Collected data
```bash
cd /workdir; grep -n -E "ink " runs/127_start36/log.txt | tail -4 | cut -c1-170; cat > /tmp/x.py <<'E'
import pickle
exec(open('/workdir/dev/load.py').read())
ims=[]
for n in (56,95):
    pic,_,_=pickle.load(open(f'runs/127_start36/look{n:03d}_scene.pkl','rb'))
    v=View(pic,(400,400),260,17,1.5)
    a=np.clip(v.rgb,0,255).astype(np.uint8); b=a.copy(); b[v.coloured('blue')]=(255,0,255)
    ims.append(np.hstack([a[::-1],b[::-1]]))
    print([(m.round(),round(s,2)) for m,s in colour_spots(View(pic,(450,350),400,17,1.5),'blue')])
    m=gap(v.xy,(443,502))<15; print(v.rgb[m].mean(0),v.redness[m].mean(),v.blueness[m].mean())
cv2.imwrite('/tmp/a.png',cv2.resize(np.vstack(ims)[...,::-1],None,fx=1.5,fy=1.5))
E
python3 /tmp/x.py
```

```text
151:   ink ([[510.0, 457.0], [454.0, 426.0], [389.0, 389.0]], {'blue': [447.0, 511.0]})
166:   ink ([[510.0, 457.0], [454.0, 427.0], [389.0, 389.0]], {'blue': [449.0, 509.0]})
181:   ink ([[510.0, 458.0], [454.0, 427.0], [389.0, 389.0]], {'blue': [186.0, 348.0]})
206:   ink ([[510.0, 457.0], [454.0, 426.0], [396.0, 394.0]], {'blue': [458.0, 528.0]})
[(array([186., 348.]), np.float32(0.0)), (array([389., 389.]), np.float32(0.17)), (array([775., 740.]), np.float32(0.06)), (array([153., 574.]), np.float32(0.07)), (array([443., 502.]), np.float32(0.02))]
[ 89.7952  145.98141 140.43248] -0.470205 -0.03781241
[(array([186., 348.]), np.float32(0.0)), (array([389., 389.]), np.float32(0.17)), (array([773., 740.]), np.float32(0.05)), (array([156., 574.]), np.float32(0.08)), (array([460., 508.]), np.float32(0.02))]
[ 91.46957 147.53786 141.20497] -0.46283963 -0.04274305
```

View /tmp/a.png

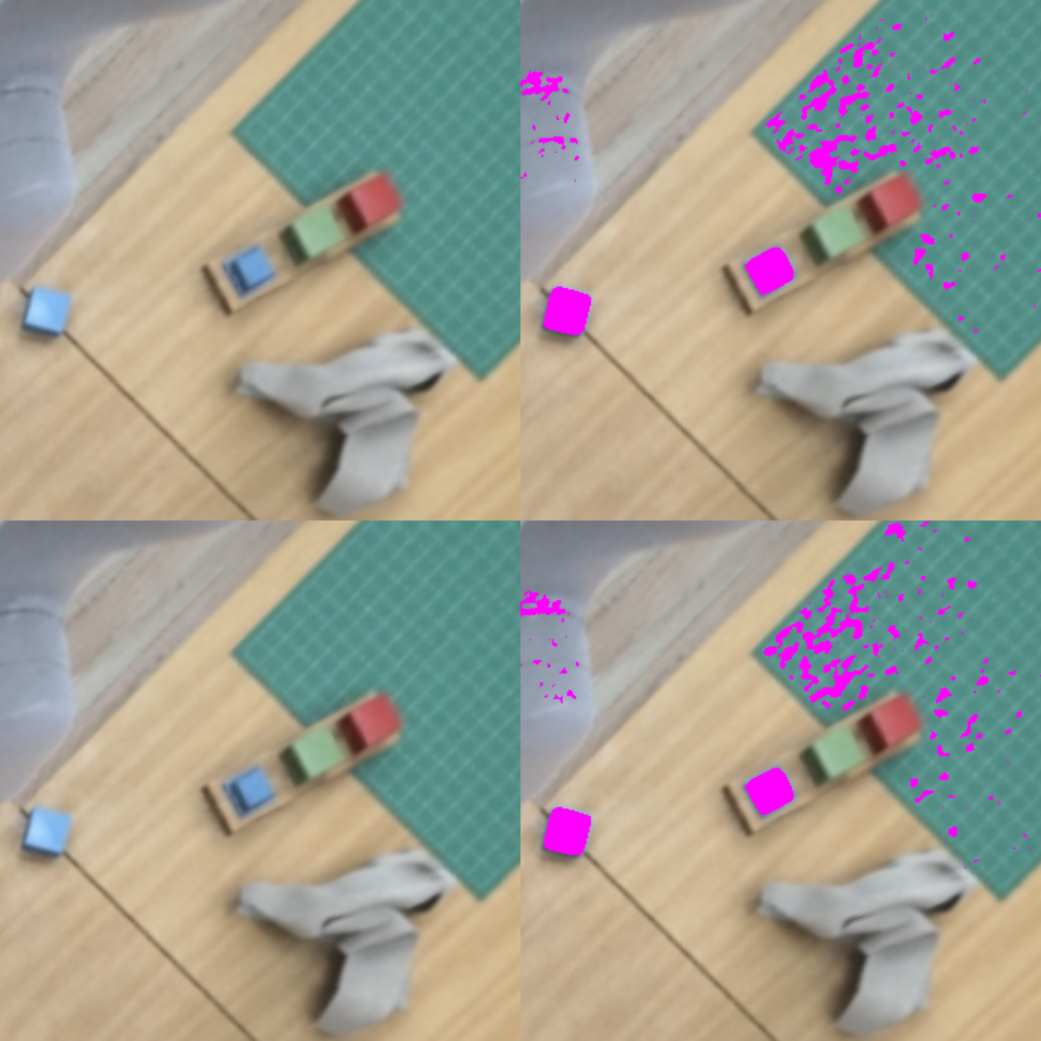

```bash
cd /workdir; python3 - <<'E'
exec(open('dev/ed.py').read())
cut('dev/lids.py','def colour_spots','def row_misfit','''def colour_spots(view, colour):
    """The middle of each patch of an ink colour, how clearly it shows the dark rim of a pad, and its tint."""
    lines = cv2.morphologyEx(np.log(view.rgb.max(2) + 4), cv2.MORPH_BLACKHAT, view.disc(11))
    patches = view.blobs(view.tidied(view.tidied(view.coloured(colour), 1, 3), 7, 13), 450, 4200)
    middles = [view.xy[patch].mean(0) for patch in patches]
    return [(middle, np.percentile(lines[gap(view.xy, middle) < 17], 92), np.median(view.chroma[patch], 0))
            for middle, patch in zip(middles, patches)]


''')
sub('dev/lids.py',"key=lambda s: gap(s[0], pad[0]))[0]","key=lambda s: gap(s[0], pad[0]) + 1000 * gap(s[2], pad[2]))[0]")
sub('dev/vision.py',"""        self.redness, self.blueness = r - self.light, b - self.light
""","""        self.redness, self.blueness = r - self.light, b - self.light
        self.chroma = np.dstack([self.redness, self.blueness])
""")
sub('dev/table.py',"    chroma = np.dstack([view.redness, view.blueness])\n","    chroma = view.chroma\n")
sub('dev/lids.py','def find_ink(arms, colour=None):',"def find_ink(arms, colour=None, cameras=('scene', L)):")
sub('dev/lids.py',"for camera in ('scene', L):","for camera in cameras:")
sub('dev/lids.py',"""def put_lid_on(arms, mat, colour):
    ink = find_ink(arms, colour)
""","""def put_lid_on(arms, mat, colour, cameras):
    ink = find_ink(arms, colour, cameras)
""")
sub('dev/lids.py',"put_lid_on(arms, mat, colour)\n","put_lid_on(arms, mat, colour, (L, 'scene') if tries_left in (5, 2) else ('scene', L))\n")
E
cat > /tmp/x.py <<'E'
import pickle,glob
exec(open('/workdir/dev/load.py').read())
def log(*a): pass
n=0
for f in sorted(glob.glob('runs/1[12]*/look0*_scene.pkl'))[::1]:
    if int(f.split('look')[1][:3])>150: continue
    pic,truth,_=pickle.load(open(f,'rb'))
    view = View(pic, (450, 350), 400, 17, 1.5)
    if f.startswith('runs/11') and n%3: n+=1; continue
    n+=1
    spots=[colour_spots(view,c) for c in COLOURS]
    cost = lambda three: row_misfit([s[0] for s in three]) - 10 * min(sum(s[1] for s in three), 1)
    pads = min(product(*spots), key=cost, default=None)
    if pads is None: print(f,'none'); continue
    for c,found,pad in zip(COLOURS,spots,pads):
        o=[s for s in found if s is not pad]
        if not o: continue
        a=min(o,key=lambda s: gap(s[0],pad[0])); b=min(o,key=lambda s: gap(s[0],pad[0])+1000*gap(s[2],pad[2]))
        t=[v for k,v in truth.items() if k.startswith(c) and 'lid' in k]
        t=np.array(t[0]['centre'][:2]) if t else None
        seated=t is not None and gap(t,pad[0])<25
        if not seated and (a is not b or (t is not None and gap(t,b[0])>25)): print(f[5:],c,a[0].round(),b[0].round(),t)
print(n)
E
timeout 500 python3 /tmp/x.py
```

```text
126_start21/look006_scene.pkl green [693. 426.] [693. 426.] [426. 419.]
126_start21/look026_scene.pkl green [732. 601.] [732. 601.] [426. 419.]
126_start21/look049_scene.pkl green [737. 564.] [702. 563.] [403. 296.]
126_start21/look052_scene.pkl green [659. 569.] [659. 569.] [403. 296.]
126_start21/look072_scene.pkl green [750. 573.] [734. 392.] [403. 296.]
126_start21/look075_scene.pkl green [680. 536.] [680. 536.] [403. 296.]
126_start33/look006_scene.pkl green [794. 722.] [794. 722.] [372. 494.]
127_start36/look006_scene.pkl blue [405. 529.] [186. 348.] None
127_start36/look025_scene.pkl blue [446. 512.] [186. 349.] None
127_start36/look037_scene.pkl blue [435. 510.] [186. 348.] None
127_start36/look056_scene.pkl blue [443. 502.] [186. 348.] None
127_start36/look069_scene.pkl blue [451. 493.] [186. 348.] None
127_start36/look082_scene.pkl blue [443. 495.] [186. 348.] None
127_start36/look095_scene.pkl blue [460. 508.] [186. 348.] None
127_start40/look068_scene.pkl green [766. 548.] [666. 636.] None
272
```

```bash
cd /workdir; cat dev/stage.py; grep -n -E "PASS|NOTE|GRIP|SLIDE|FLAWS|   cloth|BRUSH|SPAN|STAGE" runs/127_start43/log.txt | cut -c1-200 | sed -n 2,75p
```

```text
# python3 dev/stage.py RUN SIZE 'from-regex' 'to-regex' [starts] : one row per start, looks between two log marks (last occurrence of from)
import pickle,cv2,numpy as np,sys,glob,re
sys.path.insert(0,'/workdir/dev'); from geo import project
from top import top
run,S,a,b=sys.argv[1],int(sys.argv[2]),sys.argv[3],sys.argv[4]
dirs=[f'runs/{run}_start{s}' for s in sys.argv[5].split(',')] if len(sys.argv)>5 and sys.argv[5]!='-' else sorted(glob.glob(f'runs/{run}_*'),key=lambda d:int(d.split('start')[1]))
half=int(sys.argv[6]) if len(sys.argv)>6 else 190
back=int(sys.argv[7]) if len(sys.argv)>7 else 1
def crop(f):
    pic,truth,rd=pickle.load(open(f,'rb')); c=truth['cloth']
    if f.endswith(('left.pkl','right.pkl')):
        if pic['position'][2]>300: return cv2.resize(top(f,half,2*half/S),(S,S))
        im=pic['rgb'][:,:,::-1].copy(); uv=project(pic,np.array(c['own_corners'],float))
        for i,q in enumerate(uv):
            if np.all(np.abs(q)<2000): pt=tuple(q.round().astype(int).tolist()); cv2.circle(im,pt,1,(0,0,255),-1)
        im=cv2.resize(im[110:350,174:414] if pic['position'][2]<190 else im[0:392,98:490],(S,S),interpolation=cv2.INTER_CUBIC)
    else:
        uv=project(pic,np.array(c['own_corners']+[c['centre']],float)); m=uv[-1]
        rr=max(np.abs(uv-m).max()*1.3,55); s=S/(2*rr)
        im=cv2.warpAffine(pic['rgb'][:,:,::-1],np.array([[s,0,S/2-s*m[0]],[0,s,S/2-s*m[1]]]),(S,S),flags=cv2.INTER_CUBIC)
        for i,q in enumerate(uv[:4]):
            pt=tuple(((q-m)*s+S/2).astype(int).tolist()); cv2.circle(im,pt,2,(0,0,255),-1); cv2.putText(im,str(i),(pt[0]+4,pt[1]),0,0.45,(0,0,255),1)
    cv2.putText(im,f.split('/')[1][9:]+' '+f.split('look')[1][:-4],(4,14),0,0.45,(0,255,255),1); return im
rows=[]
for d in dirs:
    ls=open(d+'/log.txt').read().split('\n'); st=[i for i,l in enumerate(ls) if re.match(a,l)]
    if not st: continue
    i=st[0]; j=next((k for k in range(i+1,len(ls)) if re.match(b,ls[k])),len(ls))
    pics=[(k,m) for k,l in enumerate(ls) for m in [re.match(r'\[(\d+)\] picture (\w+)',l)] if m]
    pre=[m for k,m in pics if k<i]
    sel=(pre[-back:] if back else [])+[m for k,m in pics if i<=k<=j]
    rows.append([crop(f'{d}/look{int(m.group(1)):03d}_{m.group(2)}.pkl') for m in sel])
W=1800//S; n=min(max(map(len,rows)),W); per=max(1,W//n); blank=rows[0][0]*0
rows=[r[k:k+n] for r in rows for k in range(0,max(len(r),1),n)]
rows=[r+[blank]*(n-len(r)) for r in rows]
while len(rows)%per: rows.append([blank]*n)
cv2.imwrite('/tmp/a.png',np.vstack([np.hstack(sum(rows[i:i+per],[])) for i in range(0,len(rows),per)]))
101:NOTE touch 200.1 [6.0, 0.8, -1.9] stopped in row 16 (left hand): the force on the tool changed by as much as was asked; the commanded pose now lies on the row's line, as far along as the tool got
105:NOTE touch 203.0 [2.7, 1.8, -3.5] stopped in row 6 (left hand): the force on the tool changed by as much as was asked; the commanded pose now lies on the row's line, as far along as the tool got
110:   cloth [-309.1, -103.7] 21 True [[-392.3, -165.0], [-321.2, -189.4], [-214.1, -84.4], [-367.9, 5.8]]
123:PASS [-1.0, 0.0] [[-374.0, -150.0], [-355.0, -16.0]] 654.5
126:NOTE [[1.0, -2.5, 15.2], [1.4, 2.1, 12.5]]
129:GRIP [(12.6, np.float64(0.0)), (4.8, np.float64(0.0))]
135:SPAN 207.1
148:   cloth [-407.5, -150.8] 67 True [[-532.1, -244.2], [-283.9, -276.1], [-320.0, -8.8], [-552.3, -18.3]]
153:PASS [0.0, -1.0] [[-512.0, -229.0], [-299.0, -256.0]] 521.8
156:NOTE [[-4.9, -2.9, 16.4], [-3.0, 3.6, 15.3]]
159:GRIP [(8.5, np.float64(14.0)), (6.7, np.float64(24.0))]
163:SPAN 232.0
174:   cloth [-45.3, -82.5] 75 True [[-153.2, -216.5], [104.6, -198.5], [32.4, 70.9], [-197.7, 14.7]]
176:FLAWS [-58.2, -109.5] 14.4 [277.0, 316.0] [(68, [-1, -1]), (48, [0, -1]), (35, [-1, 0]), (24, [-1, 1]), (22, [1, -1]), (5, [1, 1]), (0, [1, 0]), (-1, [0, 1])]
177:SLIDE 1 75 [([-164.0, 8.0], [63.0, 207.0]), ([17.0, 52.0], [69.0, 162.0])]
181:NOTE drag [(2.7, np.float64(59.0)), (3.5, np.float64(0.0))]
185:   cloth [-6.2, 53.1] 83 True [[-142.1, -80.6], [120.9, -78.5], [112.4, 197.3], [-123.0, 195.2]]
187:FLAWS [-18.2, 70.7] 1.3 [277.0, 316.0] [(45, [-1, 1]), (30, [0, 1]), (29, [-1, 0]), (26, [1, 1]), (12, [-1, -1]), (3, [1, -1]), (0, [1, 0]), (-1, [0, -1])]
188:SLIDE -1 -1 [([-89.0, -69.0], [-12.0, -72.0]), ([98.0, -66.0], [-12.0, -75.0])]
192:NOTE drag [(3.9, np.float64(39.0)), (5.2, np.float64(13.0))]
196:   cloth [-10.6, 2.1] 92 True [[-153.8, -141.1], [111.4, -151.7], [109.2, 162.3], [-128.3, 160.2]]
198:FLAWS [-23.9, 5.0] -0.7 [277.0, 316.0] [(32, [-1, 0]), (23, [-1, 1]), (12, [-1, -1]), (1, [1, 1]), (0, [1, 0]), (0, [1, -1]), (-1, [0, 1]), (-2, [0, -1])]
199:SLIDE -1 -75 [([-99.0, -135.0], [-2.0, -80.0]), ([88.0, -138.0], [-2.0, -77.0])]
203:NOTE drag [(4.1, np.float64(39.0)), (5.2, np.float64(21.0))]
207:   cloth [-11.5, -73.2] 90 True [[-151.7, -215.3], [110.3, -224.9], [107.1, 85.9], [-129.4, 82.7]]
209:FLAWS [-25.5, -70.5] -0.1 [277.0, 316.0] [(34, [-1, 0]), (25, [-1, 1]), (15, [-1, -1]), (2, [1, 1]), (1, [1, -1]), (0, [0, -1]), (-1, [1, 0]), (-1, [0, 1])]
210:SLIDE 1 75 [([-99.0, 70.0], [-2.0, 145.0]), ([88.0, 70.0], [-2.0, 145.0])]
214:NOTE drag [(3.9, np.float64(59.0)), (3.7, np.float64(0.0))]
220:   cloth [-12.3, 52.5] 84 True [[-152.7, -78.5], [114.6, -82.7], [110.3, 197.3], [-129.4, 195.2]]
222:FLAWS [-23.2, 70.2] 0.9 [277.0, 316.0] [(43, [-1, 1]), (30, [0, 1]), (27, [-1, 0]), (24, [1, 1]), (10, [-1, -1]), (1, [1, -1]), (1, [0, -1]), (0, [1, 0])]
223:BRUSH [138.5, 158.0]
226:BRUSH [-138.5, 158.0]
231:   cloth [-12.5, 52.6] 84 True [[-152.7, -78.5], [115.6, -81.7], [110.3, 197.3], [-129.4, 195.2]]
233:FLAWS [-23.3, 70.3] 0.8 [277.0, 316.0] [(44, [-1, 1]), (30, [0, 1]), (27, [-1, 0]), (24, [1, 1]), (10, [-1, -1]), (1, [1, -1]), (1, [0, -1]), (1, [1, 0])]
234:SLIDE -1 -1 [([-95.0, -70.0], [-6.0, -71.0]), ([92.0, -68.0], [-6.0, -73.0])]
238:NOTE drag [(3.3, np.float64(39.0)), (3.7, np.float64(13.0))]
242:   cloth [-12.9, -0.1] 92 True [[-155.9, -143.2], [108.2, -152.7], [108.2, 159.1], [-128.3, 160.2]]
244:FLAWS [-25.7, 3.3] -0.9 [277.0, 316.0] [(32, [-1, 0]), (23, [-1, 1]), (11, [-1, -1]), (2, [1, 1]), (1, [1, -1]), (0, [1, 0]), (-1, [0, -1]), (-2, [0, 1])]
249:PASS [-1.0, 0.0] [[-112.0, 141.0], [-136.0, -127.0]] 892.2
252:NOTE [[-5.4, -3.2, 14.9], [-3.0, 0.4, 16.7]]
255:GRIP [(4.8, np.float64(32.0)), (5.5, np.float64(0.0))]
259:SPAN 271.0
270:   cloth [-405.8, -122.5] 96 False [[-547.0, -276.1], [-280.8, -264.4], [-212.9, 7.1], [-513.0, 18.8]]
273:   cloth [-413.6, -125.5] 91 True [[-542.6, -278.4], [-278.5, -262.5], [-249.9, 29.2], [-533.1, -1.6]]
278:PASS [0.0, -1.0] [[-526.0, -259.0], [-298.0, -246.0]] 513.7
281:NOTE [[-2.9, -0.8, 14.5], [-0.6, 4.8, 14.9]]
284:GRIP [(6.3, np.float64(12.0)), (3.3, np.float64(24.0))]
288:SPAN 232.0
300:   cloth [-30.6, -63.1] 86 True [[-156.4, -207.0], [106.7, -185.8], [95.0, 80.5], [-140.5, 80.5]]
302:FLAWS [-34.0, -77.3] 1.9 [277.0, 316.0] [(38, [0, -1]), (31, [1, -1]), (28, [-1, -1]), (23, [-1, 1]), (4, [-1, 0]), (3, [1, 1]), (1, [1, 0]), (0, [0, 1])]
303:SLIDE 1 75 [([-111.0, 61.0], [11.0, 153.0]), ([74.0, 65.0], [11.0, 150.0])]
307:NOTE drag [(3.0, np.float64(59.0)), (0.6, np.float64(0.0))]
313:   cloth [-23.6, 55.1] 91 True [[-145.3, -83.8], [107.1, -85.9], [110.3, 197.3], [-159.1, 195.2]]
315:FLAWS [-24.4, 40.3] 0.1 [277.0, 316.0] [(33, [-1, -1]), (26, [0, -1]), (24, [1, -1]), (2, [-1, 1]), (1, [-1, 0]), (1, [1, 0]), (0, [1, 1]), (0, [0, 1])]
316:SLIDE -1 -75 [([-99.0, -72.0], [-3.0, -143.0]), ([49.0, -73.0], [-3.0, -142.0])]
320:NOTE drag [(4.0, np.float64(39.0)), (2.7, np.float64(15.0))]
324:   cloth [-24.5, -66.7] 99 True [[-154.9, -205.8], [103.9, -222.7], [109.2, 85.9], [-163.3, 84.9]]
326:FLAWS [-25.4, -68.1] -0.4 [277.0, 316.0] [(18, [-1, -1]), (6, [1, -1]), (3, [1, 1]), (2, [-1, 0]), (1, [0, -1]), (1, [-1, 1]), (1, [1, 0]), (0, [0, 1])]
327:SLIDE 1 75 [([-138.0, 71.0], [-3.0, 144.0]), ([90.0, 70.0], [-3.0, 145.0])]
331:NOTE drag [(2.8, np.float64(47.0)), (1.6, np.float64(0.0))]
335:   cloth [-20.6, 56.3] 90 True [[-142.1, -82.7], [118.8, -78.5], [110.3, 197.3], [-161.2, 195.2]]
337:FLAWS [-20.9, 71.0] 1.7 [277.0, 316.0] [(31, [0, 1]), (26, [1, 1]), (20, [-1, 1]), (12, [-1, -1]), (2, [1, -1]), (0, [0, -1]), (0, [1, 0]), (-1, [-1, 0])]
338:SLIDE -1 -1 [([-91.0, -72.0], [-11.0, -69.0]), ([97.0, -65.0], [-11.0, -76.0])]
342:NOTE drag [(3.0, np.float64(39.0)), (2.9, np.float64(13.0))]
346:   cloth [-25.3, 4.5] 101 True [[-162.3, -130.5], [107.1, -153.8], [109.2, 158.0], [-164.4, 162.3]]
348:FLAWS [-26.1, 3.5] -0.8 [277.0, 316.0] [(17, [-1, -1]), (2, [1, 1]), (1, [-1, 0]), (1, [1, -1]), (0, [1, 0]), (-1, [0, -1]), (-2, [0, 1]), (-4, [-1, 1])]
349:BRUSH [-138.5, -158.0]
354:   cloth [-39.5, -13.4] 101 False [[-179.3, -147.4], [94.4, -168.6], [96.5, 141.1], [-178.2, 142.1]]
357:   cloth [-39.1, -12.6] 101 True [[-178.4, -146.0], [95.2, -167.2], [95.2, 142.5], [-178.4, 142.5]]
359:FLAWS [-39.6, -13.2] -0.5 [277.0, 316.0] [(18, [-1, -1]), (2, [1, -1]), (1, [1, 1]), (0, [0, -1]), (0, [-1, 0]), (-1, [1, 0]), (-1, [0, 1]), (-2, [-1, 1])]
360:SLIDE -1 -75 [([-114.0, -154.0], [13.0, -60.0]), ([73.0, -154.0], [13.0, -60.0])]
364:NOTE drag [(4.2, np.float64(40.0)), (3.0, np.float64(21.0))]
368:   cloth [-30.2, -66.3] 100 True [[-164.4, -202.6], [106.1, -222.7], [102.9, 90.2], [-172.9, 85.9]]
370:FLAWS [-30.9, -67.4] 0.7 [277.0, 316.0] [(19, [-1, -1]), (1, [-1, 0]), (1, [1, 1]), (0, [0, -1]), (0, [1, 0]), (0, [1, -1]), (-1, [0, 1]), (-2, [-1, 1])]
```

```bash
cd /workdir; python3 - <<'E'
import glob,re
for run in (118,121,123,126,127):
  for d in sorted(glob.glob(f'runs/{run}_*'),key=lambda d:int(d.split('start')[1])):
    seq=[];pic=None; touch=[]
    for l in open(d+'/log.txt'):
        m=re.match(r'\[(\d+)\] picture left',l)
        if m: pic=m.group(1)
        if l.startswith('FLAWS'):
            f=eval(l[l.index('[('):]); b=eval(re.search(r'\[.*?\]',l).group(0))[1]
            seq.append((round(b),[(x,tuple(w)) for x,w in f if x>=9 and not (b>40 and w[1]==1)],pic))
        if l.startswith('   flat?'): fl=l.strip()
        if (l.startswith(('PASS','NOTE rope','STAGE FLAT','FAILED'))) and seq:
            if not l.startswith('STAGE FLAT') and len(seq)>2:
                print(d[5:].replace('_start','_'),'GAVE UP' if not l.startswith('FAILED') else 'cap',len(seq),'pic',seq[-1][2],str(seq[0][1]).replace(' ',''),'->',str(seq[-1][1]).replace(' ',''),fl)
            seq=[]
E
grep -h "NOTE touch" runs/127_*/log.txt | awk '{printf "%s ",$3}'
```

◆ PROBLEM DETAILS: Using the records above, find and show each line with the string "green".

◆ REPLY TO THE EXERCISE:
126_start21/look006_scene.pkl green [693. 426.] [693. 426.] [426. 419.]
126_start21/look026_scene.pkl green [732. 601.] [732. 601.] [426. 419.]
126_start21/look049_scene.pkl green [737. 564.] [702. 563.] [403. 296.]
126_start21/look052_scene.pkl green [659. 569.] [659. 569.] [403. 296.]
126_start21/look072_scene.pkl green [750. 573.] [734. 392.] [403. 296.]
126_start21/look075_scene.pkl green [680. 536.] [680. 536.] [403. 296.]
126_start33/look006_scene.pkl green [794. 722.] [794. 722.] [372. 494.]
127_start40/look068_scene.pkl green [766. 548.] [666. 636.] None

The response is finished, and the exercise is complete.